Read Votan and Other Novels (FANTASY MASTERWORKS) Online
Authors: John James
If I had gone back, as I was tempted, I would have been a dead man. If I had dismounted, in mercy to finish him off, in greed to
recover my spear, they would have killed me. The screams brought the other Savages out of hiding. There
were
a score of them, nearly, and they rushed at us out of holes in the ground and from behind piles of leaves, from the bushes where they hid as we passed, hoping that we would pass and let them be.
Most of them went at Cynon, sitting his horse still, his head turned away from me, guarding me from that direction from which they did not come. They went at him when I should have guarded him. Before he had a moment to turn, they had his steed by the head and him by the legs, jerking and pulling him from side to side, rocking him out of the saddle. He stabbed at them with his spear, not having time to draw his sword, and they beat at him with what they had, billhooks and axes and cudgels.
I had time to draw my sword before the Savages reached me. I cut down the first who snatched for my bridle, and I spun the roan on her hind legs to scatter the others, giving myself space to ride to Cynon. I shouted a rallying cry:
‘I ni, i ni, i ni! Awn, Awn, Awn! dere ’ma!’ And from all round, I heard the forest answer
‘Awn! ’na ni! Awn! Awn!’
But they were still far away, and now the Savages had Cynon on the ground, cutting and hacking at him while he tried to cover his face with his shield and stabbed up blindly with his spear. But an axe put an end to that as I crashed into them, the mare pushing aside one man with blood streaming from his eyes and another doubled up and clutching his groin.
I cut to this side and that, caracolling my horse around Cynon where he lay bleeding, hoping that my mount would not step on him. I had to be sure that they did not play the same game with me. I found that the enemy were not mailed. My sword cut through shirt and flesh and bone, and I heard them scream. But, screaming, they still held on, beating at me in senseless rage that overcame their fear, and grasping at me from all sides as though nothing but physical contact, the violence of nails and teeth, would satisfy them. Then one of them had his fingers over the edge of my shield, jerking at me, and I nearly went down, but suddenly there were horses all round me, mail shirts and red plumes and words that I could understand. The hands slipped
from the rim of the shield, and suddenly there was no fighting, only Morien and a dozen others sitting their horses or sliding down to bend over Cynon.

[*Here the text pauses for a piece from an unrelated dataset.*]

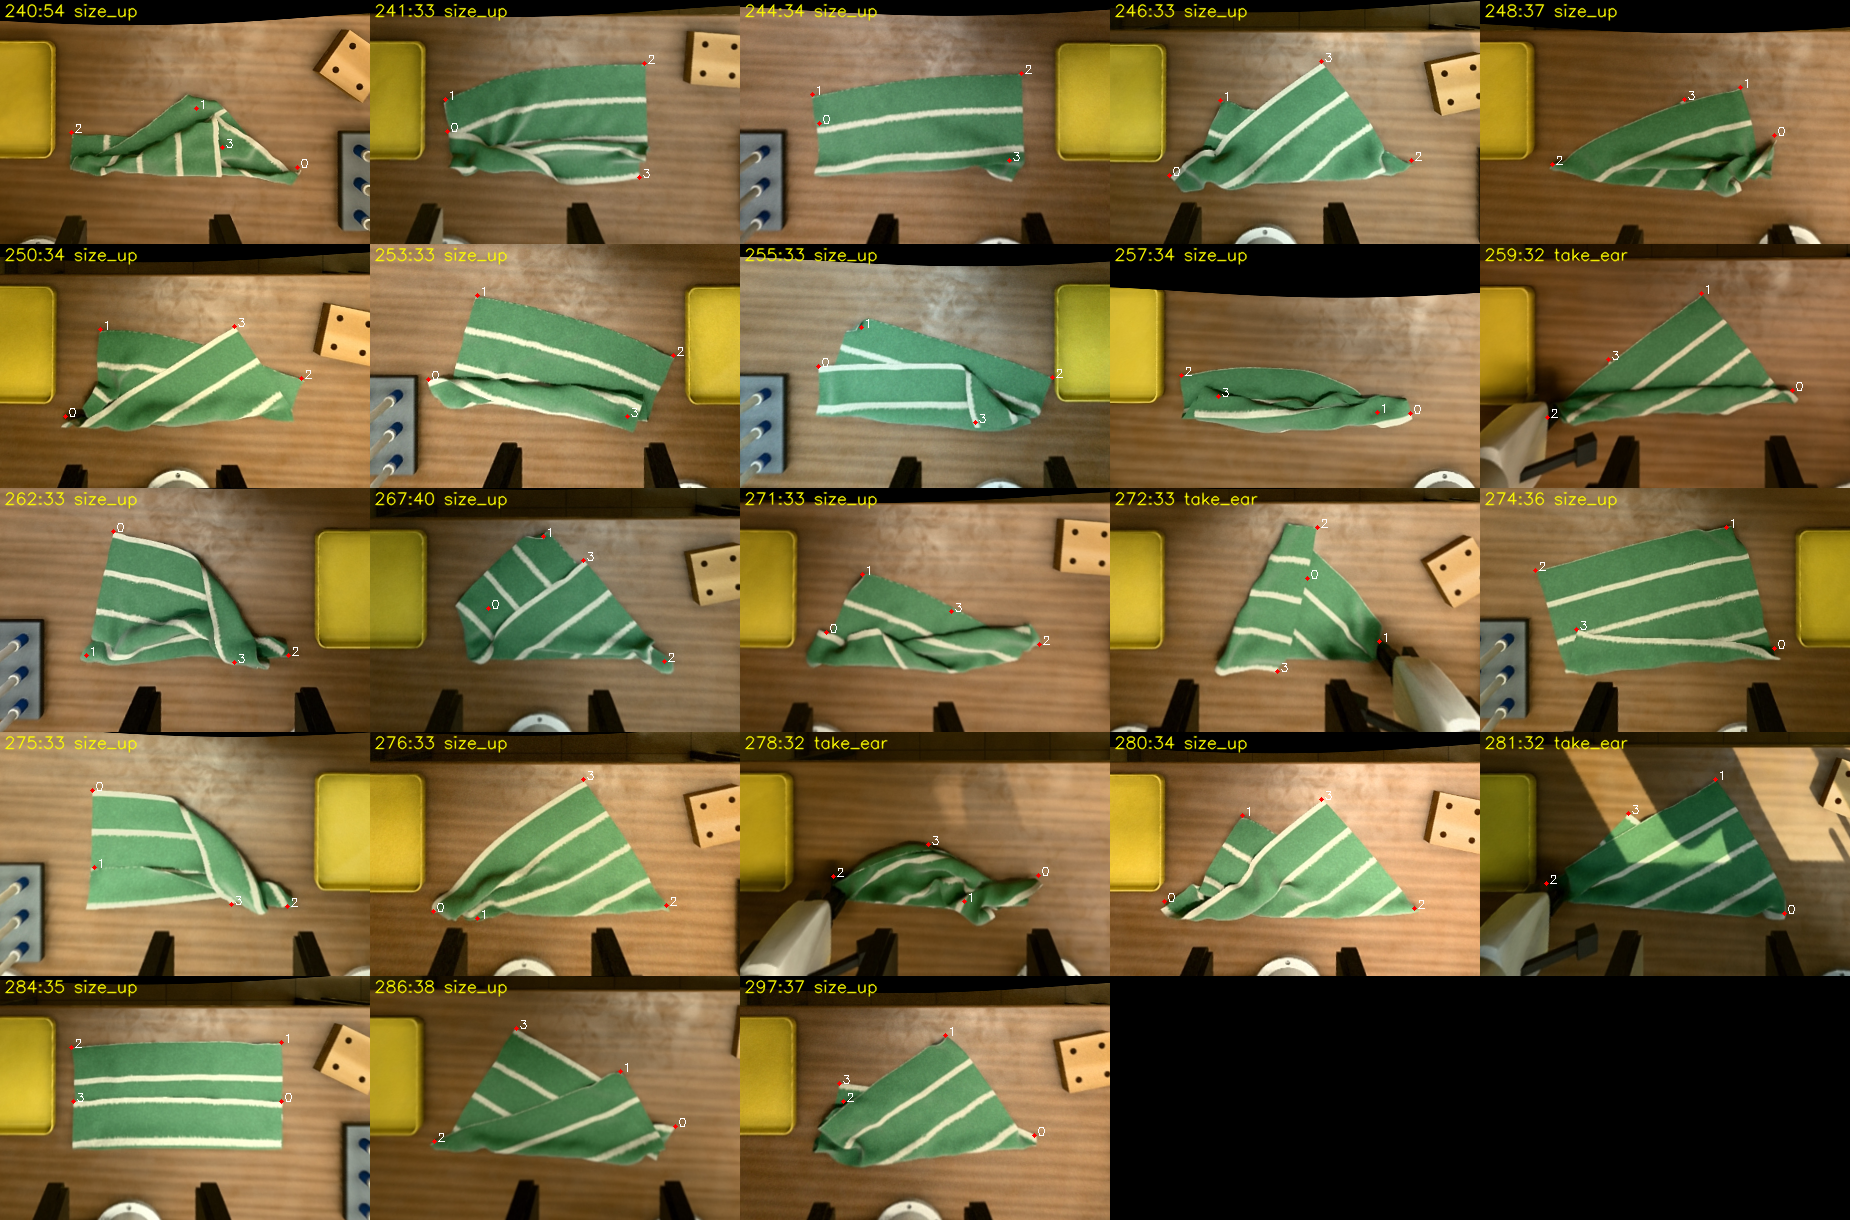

We dragged the kill over by the heels to lay them in a long line, like hares or fallow deer at the end of the hunt. But this was the beginning of the killing, I knew. Twenty-two altogether, old and young: not a bad day, if only they
had
been deer. They had nothing worth winning – their patched shirts of soft leather, their worn-out blankets rolled and slung on their backs, tied with odds and ends of knotted string, their shoes, those that had them, with the dead toes sticking stiffly out. Only two of them had the long curved knives from which they get their name, the saxes which did Hengist’s work for him on the night of the long knives, and brought Vortigern the Great to ruin for a time. Otherwise, they had iron-edged spades, three hedging-hooks and five axes, and with that they had settled Cynon.
We stripped the mail from him, and cut the shirt from the bloody shoulder. He had been struck there either with axe or billhook, between elbow and shoulder, where it is hard to pad the mail without clogging the arm. The flesh was mashed and the bone, at last broken, thrust splintering through the skin. I had never till then seen such a horrible wound. I saw worse later. Cynon, however, drinking mead, was soon able to sit up and speak, gasping, which is better than lying still and groaning.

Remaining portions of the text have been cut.